Spezialisiert auf Migrationsthemen
Letztes Jahr hat Meheret von Felten den Lehrgang Migrationsfachperson an der Schule für Sozialbegleitung absolviert – zur Vorbereitung auf die Berufsprüfung zum eidgenössischen Fachausweis. Einiges war für sie aufgrund ihrer Lebenserfahrung und FaBe-Ausbildung eine Vertiefung, anderes eine Wiederholung. Enorm profitiert hat sie von den vermittelten Kompetenzen fürs Berichte verfassen oder den Rechtsgrundlagen. Migrationsfachpersonen müssen den Durchblick haben im schweizerischen Migrationsgesetz und die Verfahrenswege kennen. Seit 1. März 2019 gilt das neue beschleunigte Asylverfahren und Meheret von Felten muss sich tief in die Materie
einlesen, um die Fragen ihrer Landsleute beantworten zu können. Auch welche Fachstellen in welcher Situation und wie unterstützen können, muss eine Migrationsfachperson wissen: «Zum Glück gibt es heute viel mehr Angebote als bei meiner Ankunft.» Im Lehrgang wurden zahlreiche Praxisbeispiele besprochen, beispielsweise wie ein Familiennachzug funktioniert. Eine Migrationsfachperson weiss somit auch, wie sich länderspezifische Rahmenbedingungen auf Menschen auswirken und kann gezielt die Perspektiven der Betroffenen einnehmen und sie beim Integrationsprozess begleiten.

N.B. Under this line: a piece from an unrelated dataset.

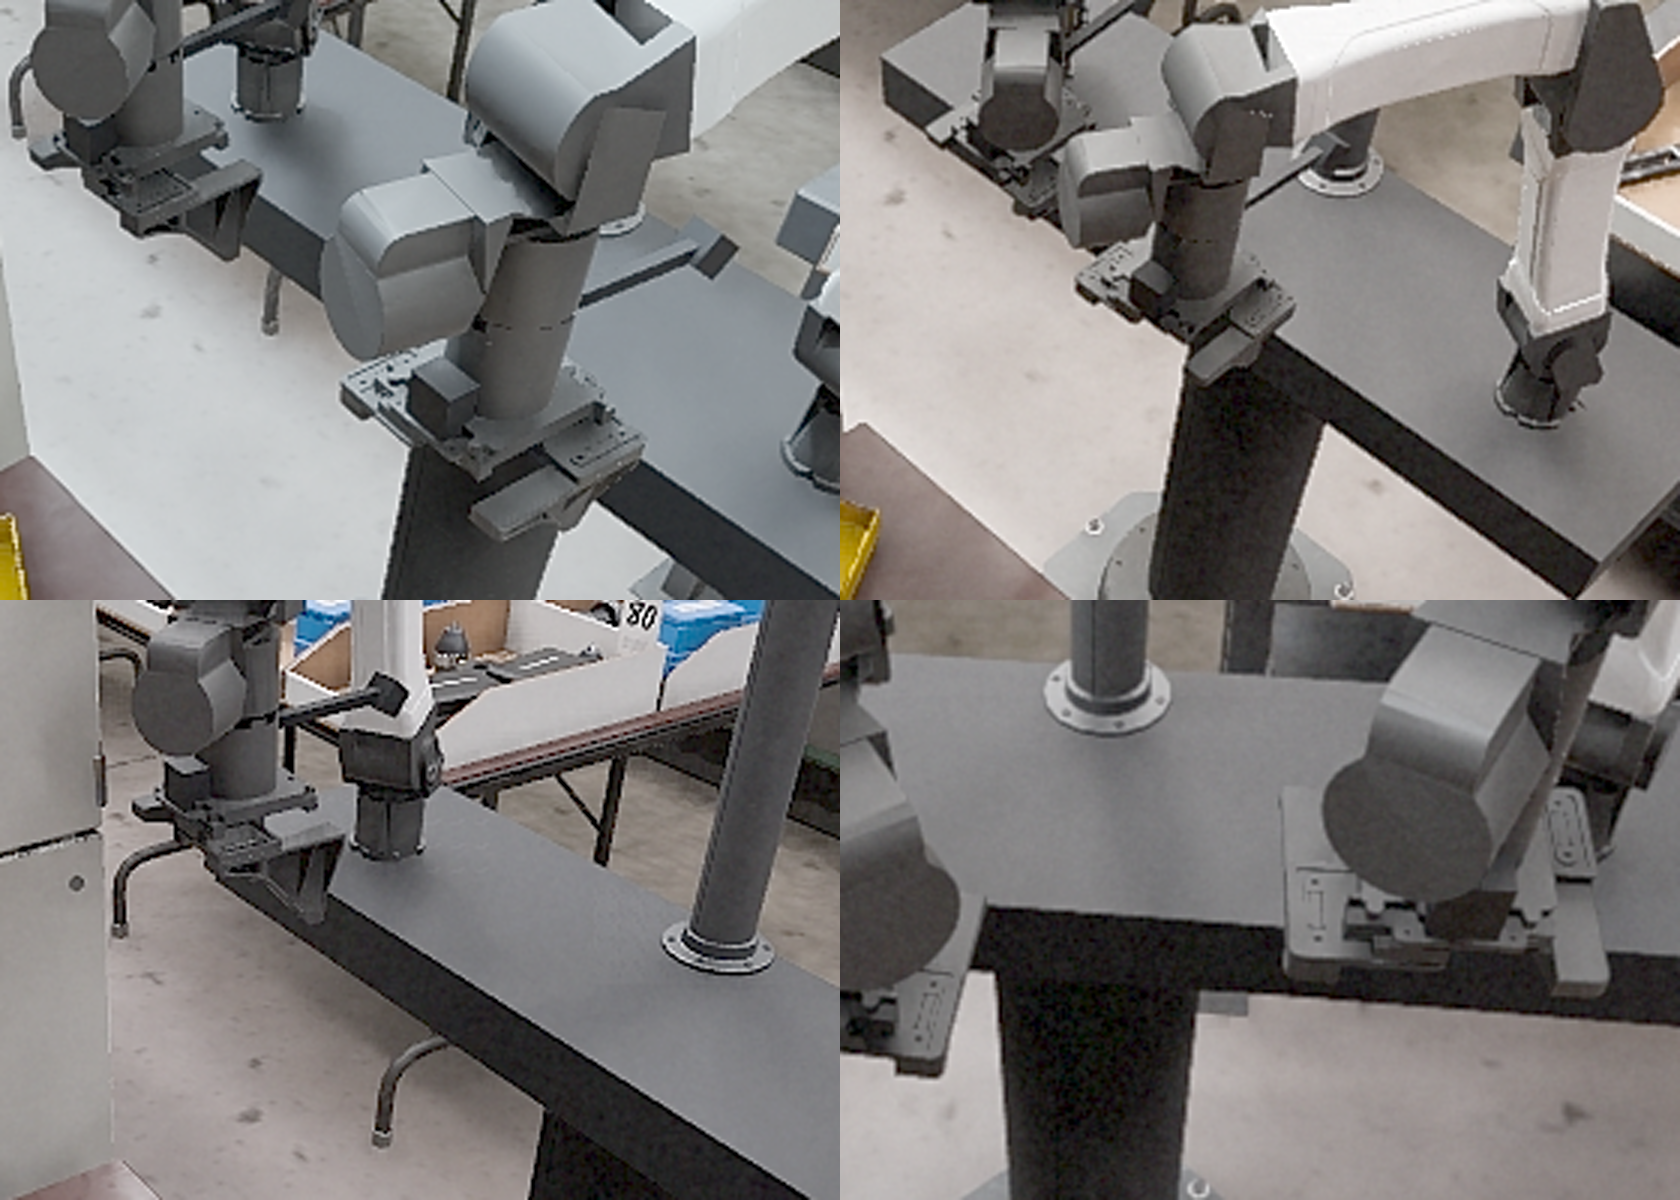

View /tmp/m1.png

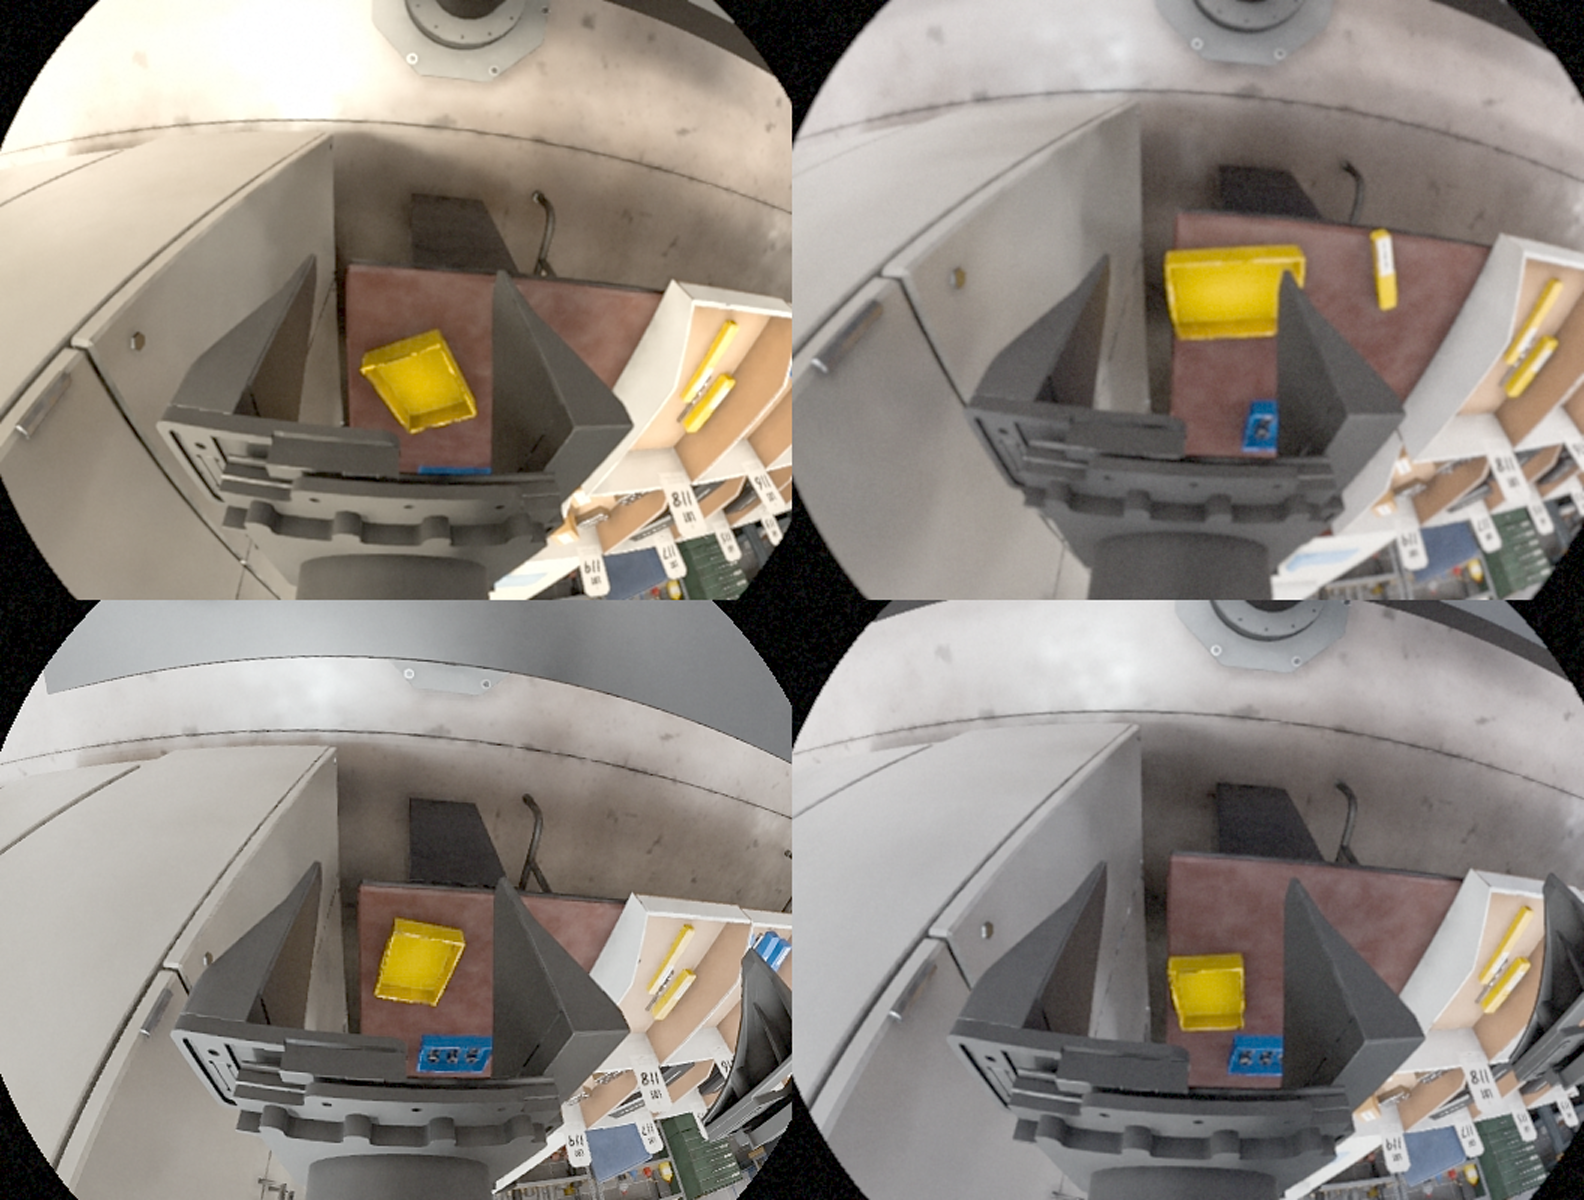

Ein Buch, das erklären soll
Aktuell bereitet Meheret von Felten sich auf die eidg. Berufsprüfung zur Migrationsfachperson vor, die aufgrund der Corona-Pandemie im August statt im Frühling stattfindet.
Ihren Job im Hort hat sie Anfang 2020 gekündigt, um genug Zeit für die Prüfungsvorbereitung, ihre Familie – zwei Töchter und ein Mann – und ihr Buchprojekt zu haben. Halb Biografie, halb Fiktion hat Meheret von Felten in ihrer Muttersprache über das Leiden der eritreischen Flüchtlinge geschrieben. Besonders den Schweizerinnen und Schweizern möchte sie erklären, wie das Leben in Eritrea ist und wieso die Menschen flüchten. Für die Veröffentlichung arbeitet sie mit einer Schweizerin mit deutscher Muttersprache zusammen. Auch eine nächste Weiterbildung – ein Studium in Sozialpädagogik – hat Meheret von Felten im Blick. Auf jeden Fall möchte sie in einem Durchganszentrum oder in einer Fachstelle arbeiten, die Frauen mit Migrationshintergrund unterstützt: «Es braucht mich dort.»